It's all about...popular girls...rec rooms...summers at the lake...dates with wealthy, thrill-crazy boys...black-market antiques...small town political corruption...and finding your true path in life. The Paris Hat considers the sometimes frothy, sometimes serious world of novels for teenage girls from the 1950s and 60s.

Friday, February 5, 2010

Don't Mess With Candy

Title: Say Hello, Candy
Author: Bianca Bradbury
Publisher: Coward McCann, 1961
Jacket Artist: Paul Frame
Setting: Carlisle, Maine
Provenance: Formerly the propery of the Jessie E. McCuffy Memorial Library, Dixon, Missouri
Fun: sulky teens; fake antiques; summer people vs. townies

Quote: "You've changed, Funny-face. Do you know that?"
"How?" she asked.
"You're still as gorgeous as ever. I think you're the best-looking female woman I know. But you're more serious. I don't know, I look at you and I think, wheels are turning inside her head. You never used to have wheels inside your head. You were just my girl, an awful sweet, empty-headed doll."

The jacket illustration is striking, isn't it? I have it on my Flickr photostream and it gets far more hits than the other illustrations in the set. Although something about Candy's hair irritates me every time I look at it.

Say Hello, Candy starts with a serious situation. Candy Andrews' father has been paralyzed in a car accident. In 1961 this relegates him to the status of a cripple -- unable to go back to work or even navigate much of the outside world (in one scene he has to eat in his hotel room because the restaurant can't accomodate him.) Nevertheless, as a parental figure in a teen novel, he is not bitter. Since their income is gone, Candy's family moves from the pleasant suburbs of Long Island to Carlisle, Maine, her father's hometown, where they had formerly summered. They hope to settle in as permanent residents, with Candy's mother supporting the family by selling antiques. The drama of the book is provided by Candy's slow adjustment to this disaster. She knows she ought to be cheerful and helpful to her mother, but she just can't force herself to feel grateful and count her blessings:

Older people think that if they can put things in words then that takes care of everything. Her parents acted as though they were resigned to any blows fate handed out to them. I'm not going to give in, she thought, lying stiff and rebellious. I'm not going to sit around waiting for the night to come so the day will end. I'm going to fight! My life's not over!

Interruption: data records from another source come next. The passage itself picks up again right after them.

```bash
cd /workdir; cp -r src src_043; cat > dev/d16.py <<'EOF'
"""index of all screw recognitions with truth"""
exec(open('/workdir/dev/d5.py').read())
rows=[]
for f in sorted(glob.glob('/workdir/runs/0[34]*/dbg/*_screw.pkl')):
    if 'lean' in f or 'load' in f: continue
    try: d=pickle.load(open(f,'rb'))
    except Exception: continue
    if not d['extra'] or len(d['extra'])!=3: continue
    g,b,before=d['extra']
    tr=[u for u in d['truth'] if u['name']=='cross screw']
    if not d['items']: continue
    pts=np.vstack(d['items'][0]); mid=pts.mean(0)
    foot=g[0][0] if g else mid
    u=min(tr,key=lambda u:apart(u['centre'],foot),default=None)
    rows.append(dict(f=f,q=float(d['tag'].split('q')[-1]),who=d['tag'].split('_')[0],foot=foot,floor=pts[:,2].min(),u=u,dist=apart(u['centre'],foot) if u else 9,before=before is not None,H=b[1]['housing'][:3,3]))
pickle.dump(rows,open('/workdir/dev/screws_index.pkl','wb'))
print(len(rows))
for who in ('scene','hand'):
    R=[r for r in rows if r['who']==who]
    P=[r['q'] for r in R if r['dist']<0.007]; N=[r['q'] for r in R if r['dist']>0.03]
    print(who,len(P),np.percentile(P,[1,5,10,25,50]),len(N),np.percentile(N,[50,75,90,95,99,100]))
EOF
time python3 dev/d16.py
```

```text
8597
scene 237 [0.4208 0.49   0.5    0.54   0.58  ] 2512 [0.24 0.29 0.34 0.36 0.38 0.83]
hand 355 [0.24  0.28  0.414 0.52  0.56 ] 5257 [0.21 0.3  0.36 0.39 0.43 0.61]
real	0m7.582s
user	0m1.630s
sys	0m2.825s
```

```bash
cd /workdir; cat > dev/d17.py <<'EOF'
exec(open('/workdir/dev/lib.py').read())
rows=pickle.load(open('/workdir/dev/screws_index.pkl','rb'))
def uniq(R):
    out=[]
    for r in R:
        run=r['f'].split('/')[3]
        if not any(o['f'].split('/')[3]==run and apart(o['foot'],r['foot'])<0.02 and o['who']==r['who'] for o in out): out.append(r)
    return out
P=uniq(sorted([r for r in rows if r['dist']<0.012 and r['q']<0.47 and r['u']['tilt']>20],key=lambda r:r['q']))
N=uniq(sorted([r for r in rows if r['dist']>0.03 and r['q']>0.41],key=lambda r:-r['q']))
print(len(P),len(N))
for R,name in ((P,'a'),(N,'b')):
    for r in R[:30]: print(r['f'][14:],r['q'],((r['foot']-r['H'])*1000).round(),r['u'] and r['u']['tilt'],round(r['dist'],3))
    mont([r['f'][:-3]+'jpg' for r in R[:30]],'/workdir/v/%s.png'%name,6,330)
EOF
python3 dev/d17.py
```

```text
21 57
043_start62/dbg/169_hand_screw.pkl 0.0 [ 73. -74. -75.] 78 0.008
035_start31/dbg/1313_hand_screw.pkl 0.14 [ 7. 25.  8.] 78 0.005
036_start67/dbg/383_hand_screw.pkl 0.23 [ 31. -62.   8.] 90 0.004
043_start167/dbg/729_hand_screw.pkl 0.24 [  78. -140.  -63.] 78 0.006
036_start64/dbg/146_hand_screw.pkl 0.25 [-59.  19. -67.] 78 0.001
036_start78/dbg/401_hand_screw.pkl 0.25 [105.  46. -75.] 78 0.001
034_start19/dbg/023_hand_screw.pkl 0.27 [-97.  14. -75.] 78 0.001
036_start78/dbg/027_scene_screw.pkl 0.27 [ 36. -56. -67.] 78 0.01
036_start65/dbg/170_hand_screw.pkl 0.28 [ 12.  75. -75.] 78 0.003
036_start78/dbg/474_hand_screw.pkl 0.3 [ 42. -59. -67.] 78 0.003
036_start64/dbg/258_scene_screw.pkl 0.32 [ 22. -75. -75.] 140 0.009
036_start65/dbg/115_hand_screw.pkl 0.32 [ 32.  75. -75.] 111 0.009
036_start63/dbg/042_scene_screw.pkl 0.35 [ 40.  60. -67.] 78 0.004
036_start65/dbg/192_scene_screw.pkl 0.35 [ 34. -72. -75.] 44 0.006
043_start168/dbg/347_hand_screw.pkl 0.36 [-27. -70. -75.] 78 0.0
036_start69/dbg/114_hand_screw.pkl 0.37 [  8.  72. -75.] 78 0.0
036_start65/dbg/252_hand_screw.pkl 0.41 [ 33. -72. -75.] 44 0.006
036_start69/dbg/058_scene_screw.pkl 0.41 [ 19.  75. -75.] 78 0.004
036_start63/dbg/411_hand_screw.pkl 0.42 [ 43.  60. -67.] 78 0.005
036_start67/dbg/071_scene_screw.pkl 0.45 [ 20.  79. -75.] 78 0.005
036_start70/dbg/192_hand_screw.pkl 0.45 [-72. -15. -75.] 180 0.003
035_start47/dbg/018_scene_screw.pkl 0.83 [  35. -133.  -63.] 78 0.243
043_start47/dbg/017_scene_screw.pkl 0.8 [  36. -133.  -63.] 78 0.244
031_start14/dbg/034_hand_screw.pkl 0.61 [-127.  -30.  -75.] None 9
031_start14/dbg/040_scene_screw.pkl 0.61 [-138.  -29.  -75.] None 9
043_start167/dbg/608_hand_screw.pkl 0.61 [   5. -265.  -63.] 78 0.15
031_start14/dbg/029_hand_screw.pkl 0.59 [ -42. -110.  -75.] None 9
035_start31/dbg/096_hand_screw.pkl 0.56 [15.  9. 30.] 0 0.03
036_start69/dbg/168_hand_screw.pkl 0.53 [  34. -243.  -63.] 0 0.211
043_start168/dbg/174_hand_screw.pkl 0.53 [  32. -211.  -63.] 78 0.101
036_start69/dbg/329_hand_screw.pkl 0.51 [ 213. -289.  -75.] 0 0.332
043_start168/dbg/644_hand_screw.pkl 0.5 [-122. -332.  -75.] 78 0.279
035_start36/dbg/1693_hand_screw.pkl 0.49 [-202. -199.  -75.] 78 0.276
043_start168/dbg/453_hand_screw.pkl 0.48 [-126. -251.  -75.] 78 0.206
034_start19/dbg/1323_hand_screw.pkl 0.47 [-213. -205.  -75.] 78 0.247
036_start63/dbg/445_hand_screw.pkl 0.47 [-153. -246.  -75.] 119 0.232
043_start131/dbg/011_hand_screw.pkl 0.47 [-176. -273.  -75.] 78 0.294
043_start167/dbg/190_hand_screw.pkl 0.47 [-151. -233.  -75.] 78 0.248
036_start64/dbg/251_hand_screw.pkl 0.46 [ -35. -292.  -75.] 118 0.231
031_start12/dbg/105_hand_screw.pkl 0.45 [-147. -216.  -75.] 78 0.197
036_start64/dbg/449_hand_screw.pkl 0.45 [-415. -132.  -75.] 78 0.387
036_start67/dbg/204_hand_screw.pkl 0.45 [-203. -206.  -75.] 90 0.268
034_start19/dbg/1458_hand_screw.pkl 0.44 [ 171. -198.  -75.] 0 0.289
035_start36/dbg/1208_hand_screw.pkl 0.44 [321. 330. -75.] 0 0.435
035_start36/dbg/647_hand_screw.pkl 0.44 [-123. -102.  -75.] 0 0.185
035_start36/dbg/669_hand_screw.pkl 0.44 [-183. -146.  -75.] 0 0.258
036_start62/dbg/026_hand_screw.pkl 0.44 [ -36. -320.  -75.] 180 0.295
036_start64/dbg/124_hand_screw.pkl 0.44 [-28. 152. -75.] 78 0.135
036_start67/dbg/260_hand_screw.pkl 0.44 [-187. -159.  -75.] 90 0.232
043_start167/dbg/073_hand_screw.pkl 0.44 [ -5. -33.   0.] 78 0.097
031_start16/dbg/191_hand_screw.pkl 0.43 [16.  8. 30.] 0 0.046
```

Carlisle is so remote it doesn't even have television, and the only people Candy knows there are the "summer people." The story progresses in an episodic fashion. Candy helps her mother stock the antique store and then works behind the counter, sometimes enjoying it and sometimes resenting it. She has a confusing number of romantic encounters with both town and summer boys, all of whom seem to surface and vanish without much significance. She almost cheats a woman who buys a fake antique chest, but at the last moment feels remorse. She quarrels with her mother and makes up. Even on page 175, Candy is still whispering "I hate them, I hate them" as the summer people drive by in their cars, laughing carelessly (is there any other way to laugh?) And then miraculously, in the next and last chapter, she's fully accepted life in Carlisle and steady friendship/romance with a town boy.
Never mind the ending. The most powerful part of Say Hello, Candy, is Candy's discontent, a lightning rod that runs through the book, dominating it as she dominates the cover.